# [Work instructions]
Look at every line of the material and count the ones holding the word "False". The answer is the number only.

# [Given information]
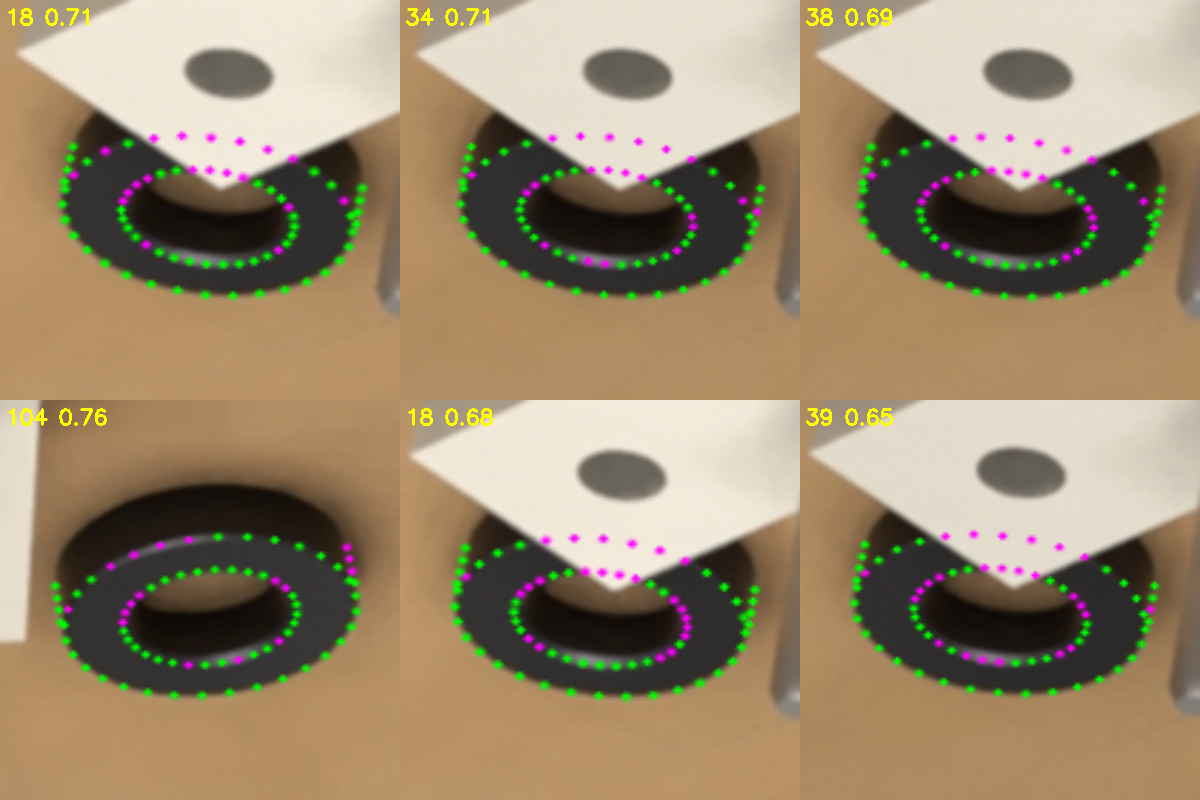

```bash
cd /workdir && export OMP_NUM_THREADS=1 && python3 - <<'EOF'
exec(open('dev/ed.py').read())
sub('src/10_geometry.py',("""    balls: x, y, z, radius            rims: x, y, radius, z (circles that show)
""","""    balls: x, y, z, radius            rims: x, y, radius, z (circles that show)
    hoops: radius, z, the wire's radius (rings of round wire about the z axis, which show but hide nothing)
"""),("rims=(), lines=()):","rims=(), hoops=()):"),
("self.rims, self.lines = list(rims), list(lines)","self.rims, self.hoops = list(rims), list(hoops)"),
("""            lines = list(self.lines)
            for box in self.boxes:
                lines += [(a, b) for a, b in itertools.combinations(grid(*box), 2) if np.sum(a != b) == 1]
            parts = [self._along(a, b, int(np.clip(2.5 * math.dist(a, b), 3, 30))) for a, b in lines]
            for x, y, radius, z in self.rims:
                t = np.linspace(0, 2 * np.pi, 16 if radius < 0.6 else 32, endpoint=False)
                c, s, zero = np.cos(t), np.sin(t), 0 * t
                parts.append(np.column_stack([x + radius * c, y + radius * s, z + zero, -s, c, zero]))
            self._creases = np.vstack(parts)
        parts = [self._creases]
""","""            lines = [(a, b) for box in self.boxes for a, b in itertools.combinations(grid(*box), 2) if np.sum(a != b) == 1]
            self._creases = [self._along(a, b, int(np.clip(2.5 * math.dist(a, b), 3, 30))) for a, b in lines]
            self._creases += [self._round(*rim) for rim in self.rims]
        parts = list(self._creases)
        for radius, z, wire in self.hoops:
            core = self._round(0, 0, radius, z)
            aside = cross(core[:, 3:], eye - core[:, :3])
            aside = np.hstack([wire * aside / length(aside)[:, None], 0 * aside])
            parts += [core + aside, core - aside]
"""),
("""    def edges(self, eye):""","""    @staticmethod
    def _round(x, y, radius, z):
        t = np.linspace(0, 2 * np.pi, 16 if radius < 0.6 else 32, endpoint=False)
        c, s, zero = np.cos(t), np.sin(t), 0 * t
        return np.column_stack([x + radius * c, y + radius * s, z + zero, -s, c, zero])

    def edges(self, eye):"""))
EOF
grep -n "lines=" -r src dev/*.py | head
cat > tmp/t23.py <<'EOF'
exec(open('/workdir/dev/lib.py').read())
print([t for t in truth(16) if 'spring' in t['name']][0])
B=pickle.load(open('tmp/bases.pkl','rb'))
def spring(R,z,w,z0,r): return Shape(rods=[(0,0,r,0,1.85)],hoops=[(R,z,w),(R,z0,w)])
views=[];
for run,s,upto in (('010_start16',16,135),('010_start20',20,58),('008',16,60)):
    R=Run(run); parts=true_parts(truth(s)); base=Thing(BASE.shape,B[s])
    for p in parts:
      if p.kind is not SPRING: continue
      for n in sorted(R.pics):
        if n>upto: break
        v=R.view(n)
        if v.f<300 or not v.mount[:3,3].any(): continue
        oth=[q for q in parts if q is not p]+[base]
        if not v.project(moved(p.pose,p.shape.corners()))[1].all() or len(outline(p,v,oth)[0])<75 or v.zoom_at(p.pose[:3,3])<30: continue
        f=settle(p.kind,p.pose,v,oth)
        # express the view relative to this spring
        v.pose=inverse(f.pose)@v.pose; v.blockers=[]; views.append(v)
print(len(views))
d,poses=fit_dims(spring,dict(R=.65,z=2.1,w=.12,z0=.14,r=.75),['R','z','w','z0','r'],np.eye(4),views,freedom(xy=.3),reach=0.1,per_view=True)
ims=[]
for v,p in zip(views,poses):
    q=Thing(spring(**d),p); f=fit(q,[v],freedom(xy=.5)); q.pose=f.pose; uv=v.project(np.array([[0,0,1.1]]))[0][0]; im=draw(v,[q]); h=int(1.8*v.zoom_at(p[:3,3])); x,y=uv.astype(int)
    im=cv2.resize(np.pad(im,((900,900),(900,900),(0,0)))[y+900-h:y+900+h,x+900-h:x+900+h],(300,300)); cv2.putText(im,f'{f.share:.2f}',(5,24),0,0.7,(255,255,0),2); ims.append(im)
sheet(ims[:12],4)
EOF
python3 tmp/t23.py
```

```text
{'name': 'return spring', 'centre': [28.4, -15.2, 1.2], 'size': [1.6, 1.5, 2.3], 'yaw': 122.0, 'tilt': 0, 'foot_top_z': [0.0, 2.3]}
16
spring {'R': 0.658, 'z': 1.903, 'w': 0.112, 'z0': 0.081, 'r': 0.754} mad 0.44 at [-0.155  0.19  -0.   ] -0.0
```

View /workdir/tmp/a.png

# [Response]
2